I am planing to shoot a photo of milky way at the end of September.

Location is set - a place with least Light Pollution

I have also checked moon status(moon rise and set)

All of it is fine except I cannot figure out a way to find the position of Milky way.

So my question is during months of September-October is it possible to see/photograph the milky way from Northern Hemisphere?

How can I figure out the position of milky way beforehand?

I am from India if that is of any help


3 Answers 3


If I understand correctly what you're asking: just get to the site and look up. The Milky Way is bright enough to see with the naked eye when light pollution is low.

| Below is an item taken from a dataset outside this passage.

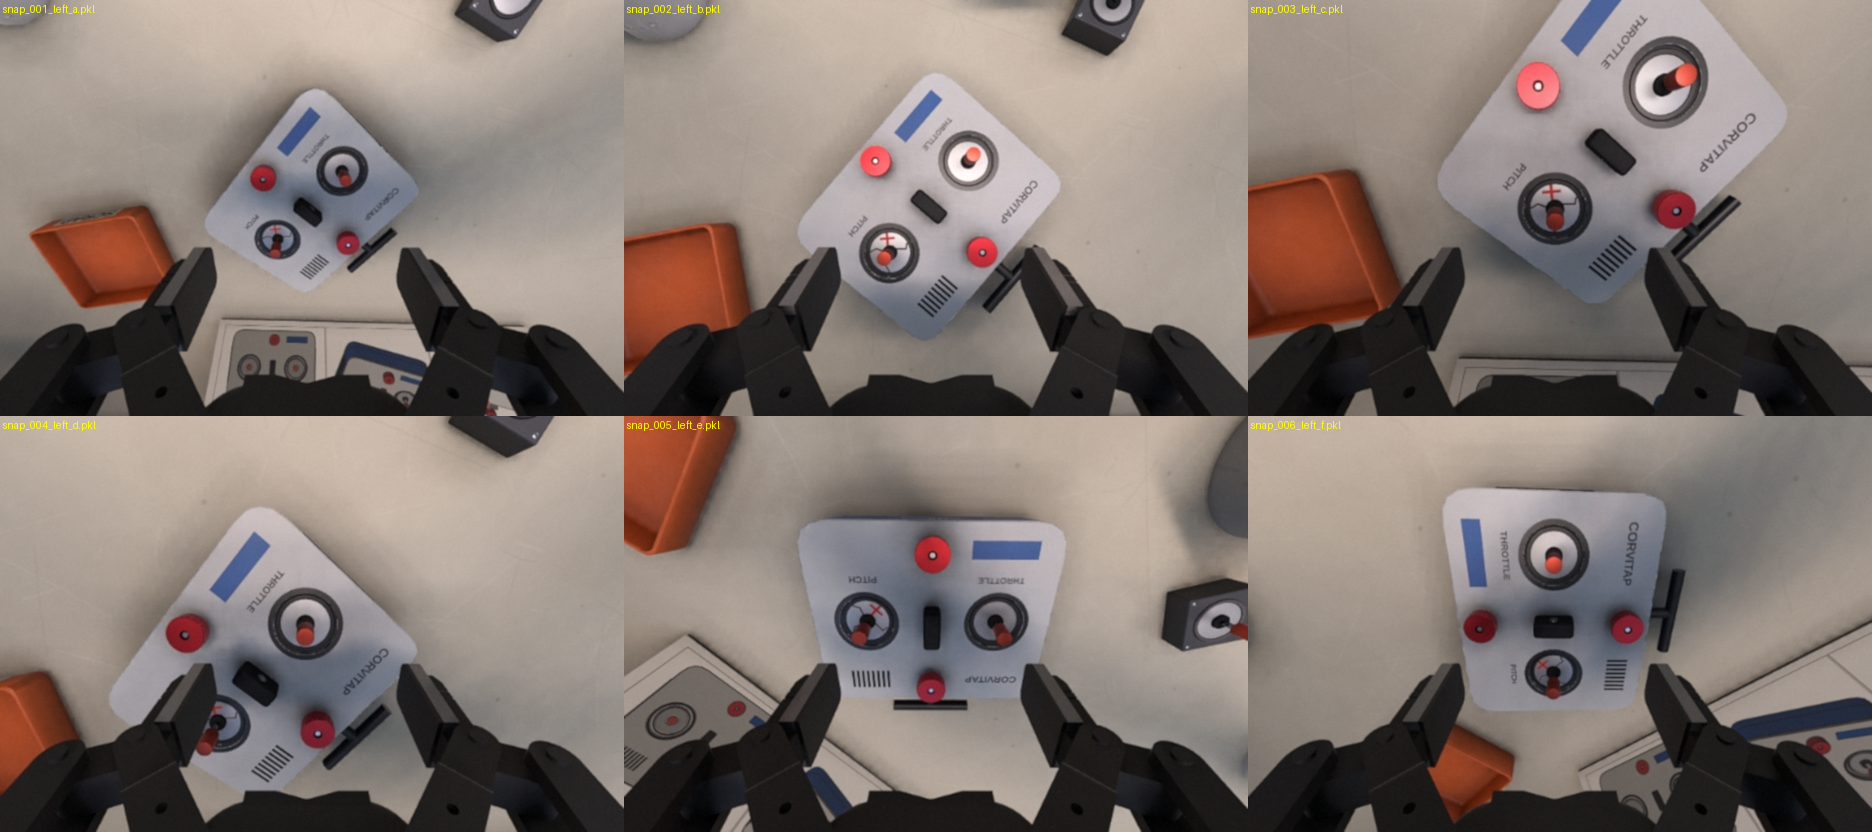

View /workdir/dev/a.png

You can also use something like Sky Map, which is an Android app, though I'm sure equivalents exist for the iPhone if you prefer that. Hold up your phone and the screen shows what stars and celestial objects, including the Milky Way, are in the part of the sky where the phone camera is pointing. (Note that the app doesn't actually use the phone camera; it uses GPS and the accelerometer to determine where it is and which way it's pointing, and calculates what should be visible based on that.)

If you want to be more prepared, you can use planetarium software such as Stellarium to render in advance a view of the night sky as it will appear at your photo site (assuming clear skies). You can set any date/time and any location on Earth. The software will also show you the position of the horizon and the cardinal directions, if you find those useful in matching up what you see in reality to what you see in the program.

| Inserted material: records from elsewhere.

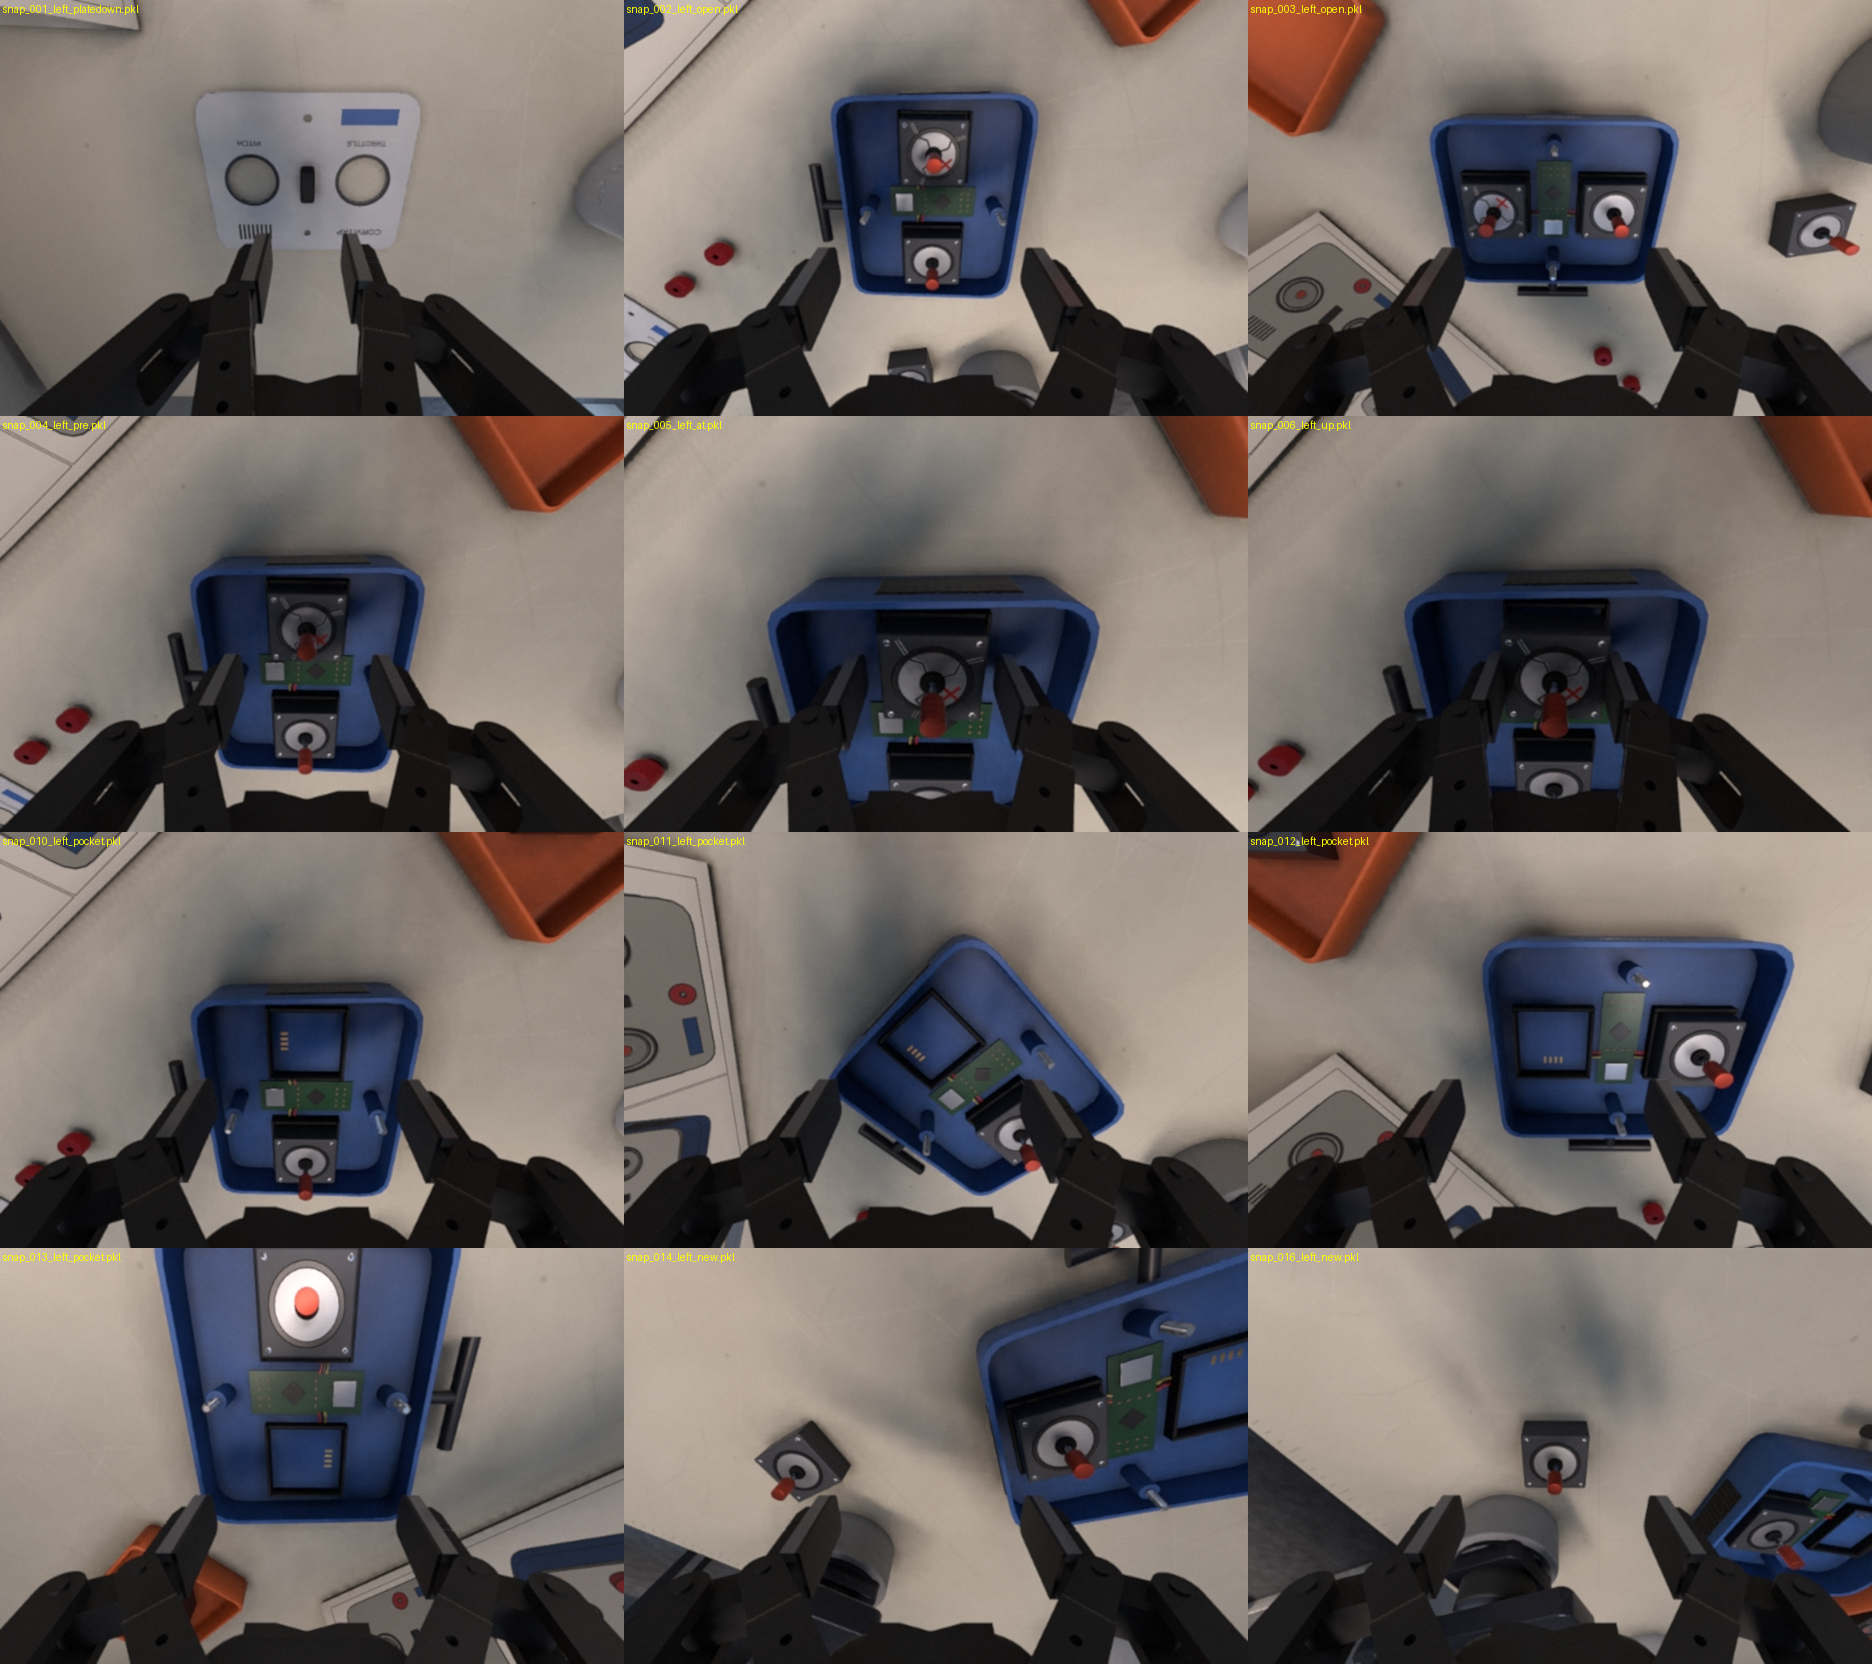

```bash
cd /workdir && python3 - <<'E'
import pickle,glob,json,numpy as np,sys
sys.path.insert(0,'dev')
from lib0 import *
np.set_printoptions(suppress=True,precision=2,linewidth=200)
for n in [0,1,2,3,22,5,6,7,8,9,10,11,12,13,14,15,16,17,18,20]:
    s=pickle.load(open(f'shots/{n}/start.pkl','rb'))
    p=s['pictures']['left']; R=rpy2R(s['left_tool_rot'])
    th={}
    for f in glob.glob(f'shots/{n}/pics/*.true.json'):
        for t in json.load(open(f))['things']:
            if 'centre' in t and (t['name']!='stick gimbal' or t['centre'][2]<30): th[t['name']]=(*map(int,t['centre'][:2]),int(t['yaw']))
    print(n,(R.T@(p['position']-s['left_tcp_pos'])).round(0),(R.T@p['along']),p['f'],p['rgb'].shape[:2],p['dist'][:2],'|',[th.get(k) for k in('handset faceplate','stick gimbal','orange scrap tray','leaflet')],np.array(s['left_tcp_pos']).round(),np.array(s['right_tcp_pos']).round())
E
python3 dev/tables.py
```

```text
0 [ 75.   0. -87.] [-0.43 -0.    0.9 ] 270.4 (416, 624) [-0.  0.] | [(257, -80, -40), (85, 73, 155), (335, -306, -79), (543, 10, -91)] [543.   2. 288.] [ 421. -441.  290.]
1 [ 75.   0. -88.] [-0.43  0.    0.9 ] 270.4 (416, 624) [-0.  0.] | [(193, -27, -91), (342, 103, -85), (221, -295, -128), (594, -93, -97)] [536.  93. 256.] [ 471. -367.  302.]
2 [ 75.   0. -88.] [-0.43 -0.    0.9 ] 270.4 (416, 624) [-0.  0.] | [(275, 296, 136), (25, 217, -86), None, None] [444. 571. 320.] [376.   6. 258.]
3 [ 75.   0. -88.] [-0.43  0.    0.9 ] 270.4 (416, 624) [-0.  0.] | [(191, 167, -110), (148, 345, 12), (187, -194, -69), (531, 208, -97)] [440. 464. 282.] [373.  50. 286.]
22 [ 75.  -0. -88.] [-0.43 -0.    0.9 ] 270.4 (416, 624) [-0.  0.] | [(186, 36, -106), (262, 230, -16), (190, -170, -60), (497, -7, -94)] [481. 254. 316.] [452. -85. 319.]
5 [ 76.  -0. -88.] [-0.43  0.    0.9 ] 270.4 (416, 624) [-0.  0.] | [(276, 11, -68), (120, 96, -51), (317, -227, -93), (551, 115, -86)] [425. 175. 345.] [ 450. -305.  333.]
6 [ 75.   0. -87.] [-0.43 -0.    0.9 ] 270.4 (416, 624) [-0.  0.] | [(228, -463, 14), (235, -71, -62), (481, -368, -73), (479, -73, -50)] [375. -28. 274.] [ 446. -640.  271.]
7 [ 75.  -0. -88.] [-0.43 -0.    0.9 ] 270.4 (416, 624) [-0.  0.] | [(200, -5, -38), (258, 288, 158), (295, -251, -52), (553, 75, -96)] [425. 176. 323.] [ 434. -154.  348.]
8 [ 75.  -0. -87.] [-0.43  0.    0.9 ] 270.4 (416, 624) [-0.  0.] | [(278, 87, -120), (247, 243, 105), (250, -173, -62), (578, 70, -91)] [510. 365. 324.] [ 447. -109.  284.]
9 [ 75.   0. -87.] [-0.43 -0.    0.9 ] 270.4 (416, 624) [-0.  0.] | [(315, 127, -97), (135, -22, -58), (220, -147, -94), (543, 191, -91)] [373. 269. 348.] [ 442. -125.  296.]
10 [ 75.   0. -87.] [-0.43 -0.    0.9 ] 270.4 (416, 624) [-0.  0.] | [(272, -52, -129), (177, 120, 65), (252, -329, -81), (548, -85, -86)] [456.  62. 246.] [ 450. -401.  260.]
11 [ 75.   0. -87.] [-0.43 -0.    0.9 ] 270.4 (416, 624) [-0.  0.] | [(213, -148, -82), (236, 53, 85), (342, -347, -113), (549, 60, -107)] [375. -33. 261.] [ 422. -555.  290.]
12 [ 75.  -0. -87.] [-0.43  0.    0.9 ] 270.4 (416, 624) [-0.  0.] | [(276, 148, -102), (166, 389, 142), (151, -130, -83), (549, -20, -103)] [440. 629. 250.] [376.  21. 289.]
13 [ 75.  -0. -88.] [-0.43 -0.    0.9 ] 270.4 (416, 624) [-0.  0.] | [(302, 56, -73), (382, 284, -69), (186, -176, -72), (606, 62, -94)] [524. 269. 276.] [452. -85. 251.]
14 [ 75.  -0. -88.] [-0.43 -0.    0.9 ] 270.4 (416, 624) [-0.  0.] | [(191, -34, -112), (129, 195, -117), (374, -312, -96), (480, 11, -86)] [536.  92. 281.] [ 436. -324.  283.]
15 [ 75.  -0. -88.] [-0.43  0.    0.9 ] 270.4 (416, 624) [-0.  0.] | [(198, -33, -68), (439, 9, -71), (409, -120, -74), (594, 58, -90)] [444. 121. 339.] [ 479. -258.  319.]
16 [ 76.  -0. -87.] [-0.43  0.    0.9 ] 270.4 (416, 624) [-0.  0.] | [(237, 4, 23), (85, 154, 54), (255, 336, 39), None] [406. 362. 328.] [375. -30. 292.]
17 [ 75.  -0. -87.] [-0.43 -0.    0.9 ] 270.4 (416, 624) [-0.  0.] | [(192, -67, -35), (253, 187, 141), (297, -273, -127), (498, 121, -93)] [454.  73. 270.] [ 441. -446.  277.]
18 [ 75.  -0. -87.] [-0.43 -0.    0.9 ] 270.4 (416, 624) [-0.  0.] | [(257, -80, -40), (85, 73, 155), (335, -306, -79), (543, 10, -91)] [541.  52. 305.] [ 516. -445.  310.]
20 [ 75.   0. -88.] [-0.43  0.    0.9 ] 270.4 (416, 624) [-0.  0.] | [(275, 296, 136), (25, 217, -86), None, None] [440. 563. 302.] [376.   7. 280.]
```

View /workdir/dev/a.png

Davids answer is best, but as part of your research, just Google: Milky Way September (or substitute October). Lots of articles. October is getting late, but Sept should work. The galactic center in Sagittarius and Scorpius will be low in the South West then. But also, the winter Milky Way near Orion will be rising and available, higher in November (or wait a couple of hours). And don't miss Andromeda in the North East, under Cassiopeia.

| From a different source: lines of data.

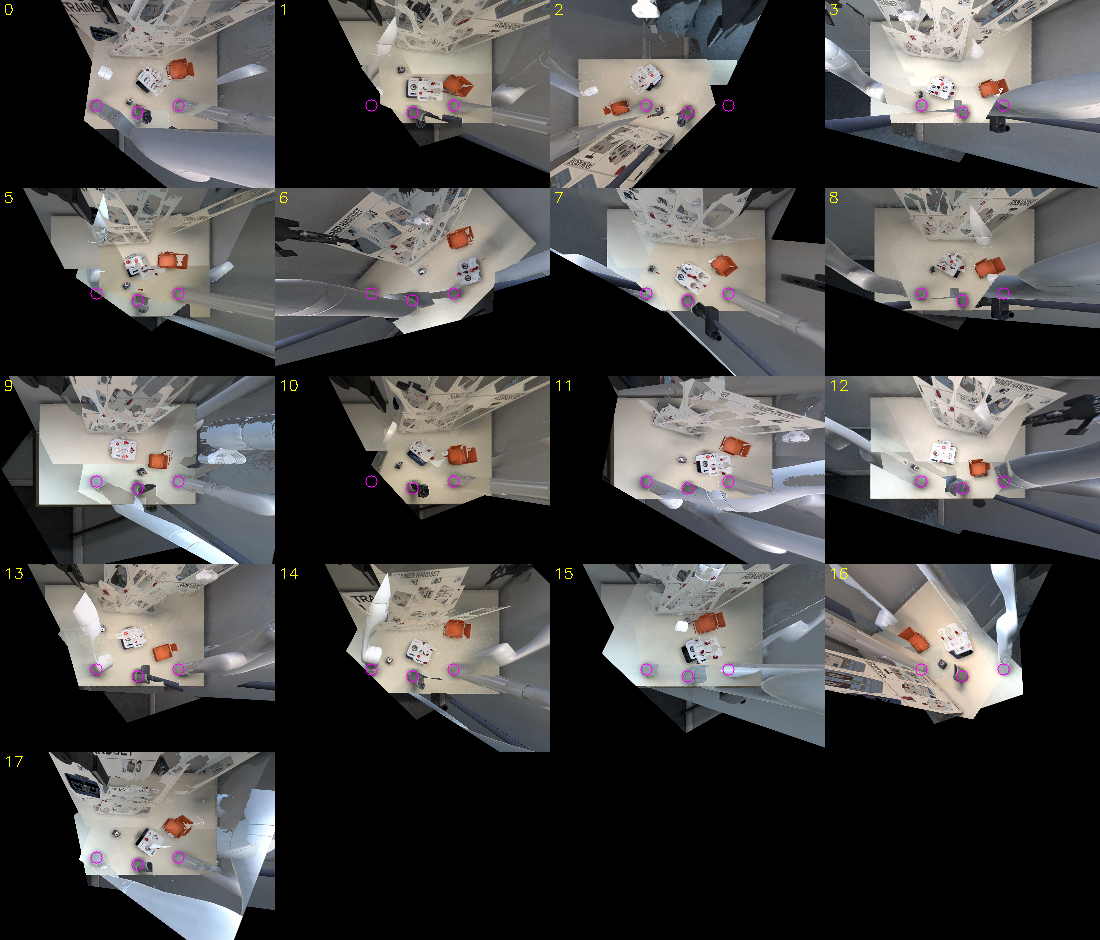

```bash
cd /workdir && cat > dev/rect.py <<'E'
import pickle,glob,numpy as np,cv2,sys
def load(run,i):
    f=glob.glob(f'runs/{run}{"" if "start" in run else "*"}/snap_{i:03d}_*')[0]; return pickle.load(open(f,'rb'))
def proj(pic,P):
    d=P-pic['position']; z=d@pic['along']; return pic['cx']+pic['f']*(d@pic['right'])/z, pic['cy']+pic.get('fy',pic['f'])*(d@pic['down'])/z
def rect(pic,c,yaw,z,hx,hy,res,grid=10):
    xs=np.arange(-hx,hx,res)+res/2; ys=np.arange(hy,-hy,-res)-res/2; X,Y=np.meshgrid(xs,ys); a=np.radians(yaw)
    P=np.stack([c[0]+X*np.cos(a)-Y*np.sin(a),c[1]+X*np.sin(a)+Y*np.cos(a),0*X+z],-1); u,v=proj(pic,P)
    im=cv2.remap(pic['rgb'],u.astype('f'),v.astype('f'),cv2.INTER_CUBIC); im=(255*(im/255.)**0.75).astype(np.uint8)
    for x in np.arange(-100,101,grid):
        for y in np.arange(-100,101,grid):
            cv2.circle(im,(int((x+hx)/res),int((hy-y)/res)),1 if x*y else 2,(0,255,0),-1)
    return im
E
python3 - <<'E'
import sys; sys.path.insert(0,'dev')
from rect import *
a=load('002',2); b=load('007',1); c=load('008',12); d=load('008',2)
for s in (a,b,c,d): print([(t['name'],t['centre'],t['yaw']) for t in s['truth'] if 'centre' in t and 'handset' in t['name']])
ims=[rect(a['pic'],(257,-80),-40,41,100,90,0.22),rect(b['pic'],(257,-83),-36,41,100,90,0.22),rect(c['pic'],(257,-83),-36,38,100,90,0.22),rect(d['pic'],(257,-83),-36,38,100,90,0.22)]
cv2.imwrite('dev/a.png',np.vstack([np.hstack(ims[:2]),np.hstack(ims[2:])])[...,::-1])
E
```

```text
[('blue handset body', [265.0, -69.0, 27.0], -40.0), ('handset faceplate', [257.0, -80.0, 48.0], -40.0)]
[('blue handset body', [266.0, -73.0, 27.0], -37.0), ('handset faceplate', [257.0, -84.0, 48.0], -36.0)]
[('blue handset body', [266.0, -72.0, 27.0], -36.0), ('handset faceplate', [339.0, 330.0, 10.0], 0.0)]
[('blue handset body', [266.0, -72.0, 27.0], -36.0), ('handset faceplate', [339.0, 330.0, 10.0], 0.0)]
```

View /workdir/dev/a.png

I just finished reading a wonderful step-by-step article, "How To Shoot Truly Contagious Milky Way Pictures" by Antoni Cladera

In addition to equipment tips, examples, and insight, is a Milky Way planner, links to other helpful articles, and checklists.

The "PhotoPills Planner" will allow you to pre-determine the position of the Milky Way exactly. There is even a night AR (Augmented Reality) App to help you. The densest part of the Milky Way is the westernmost part of the constellation Sagittarius (the archer.)

Among the planning guidance is when the Milky Way core is optimal for placement in the composition at nighttime. According to the article, the core is visible for nighttime photography from March to October with the best time from late April to late July. Forget about it from November to February because you won't see it. (It is well illustrated.)